Was ist der Unterschied zwischen gestrichenem Papier und Synthetikpapier für QR-Code-Etiketten?
Gestrichenes Papier ist kostengünstig und eignet sich für Etiketten von Haushaltschemikalien sowie Lebensmittel-Verzieretiketten, ist jedoch nicht wasserfest. Synthetikpapier ist wasserfest und reißfest, eignet sich für Außenbereiche und Tiefkühlumgebungen und kostet etwa doppelt so viel wie gestrichenes Papier. Beide Materialien sind mit Digitaldruck und Stanzverarbeitung kompatibel.
Was ist besser für QR-Code-Etiketten: Digitaldruck oder Offsetdruck?
Digitaldruck unterstützt den Druck variabler Daten – jedes Etikett kann einen individuellen QR-Code tragen, ohne Druckplattenkosten, und eignet sich für Kleinserien und Individualisierung. Offsetdruck eignet sich für Großserien mit geringeren Kosten, unterstützt jedoch keine variablen Daten. Bei QR-Codes mit variablen Daten muss Digitaldruck gewählt werden.

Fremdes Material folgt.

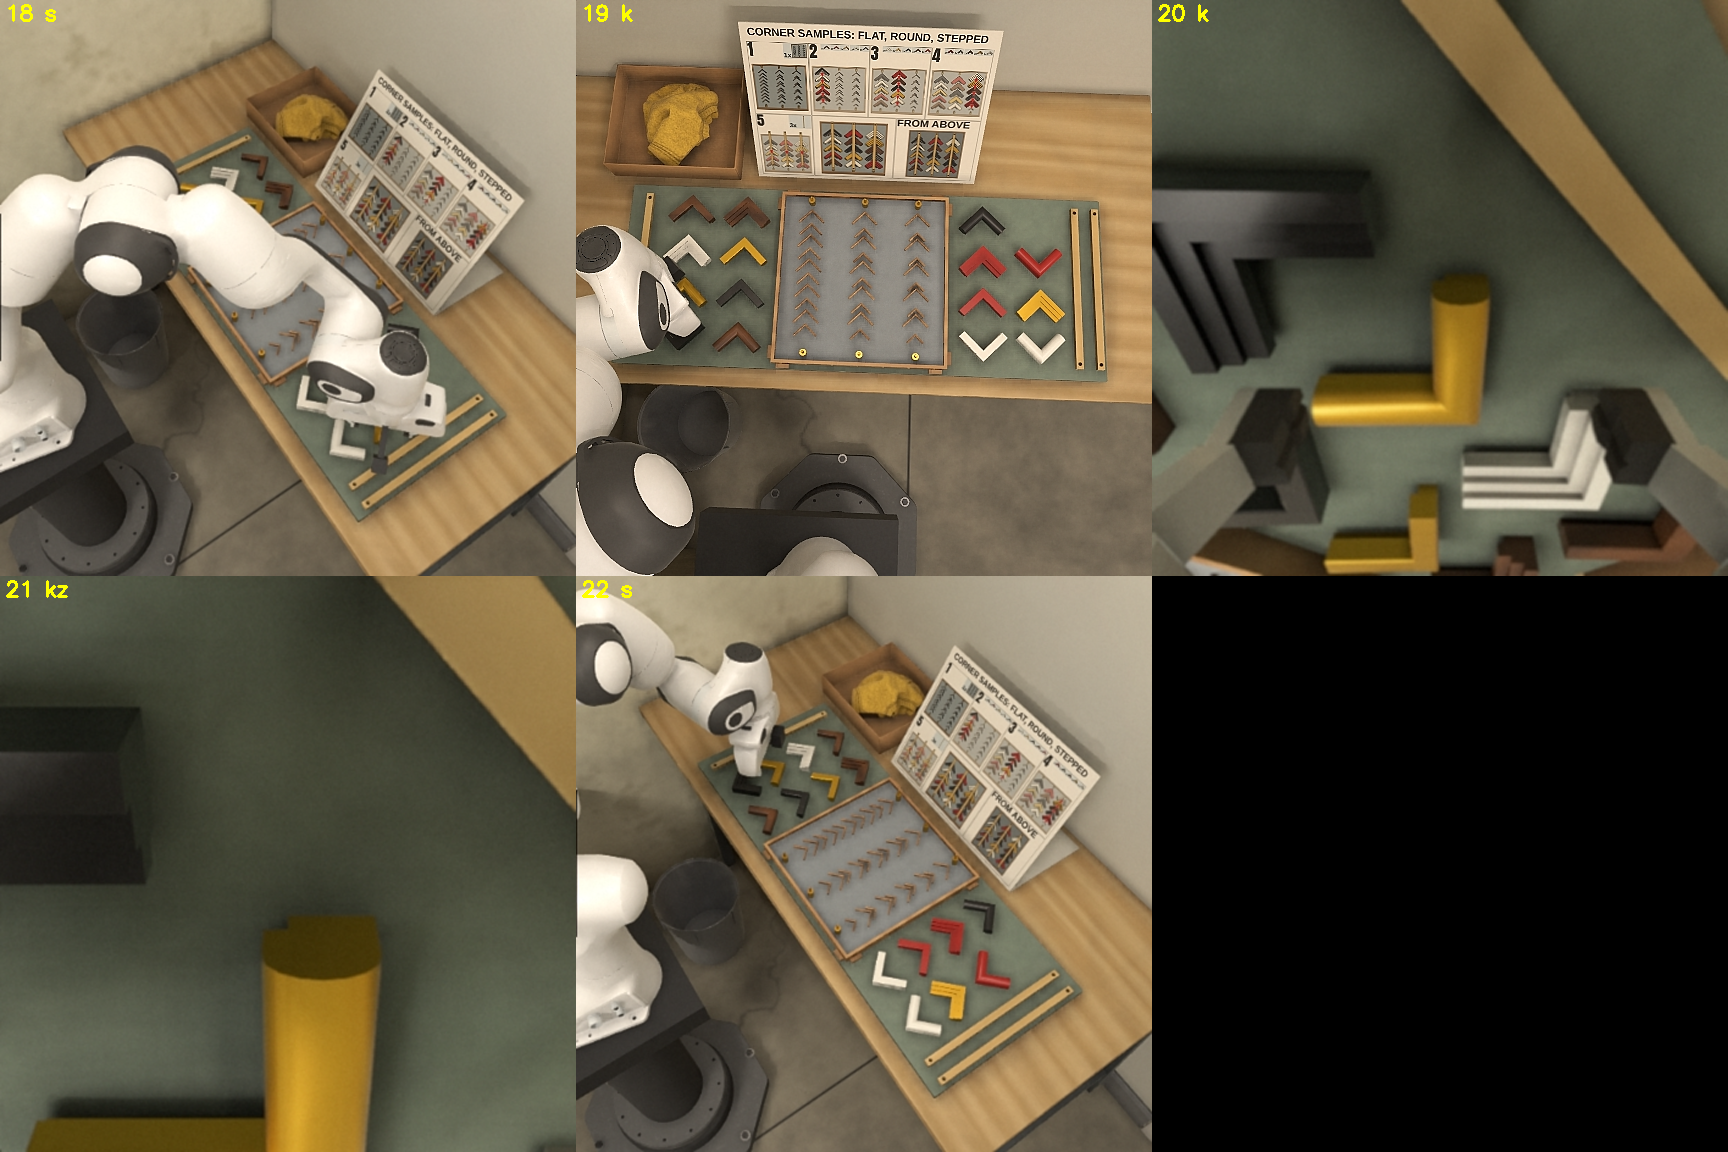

Wie wählt man die Fehlerkorrekturstufe eines QR-Codes?
Stufe L (7 %) eignet sich für saubere Umgebungen. Stufe M (15 %) eignet sich für allgemeine Alltagsszenarien. Stufe Q (25 %) und Stufe H (30 %) eignen sich für Außenbereiche, Tiefkühlung oder Szenarien mit Kratzrisiko. Je höher die Fehlerkorrekturstufe, desto größer der QR-Code-Bereich, was eine größere Etikettenfläche erfordert.
Können farbige QR-Codes normal gescannt werden?
Die Scan-Erfolgsquote bei farbigen QR-Codes ist niedriger als bei schwarz-weißen Codes. Entscheidend ist der Farbkontrast – die Farbdifferenz zwischen dunklen Modulen und hellem Hintergrund muss groß genug sein. Schwarz auf Weiß ist die stabilste Lösung. Bei farbigen Designs empfiehlt es sich, Farben nur im Markenbereich zu verwenden und den Lesebereich des QR-Codes schwarz-weiß zu halten.
Beeinflusst die Laminierung den QR-Code-Scan?
Mattlaminat beeinflusst den Scan kaum. Glanzlaminat kann durch starke Reflexionen bei hellem Licht zu Scanfehlern führen. Für Außenetiketten wird Mattlaminat empfohlen. Die Laminierung schützt die bedruckte Oberfläche des QR-Codes vor Kratzern und Verschmutzungen und ist für den Langzeiteinsatz überwiegend vorteilhaft.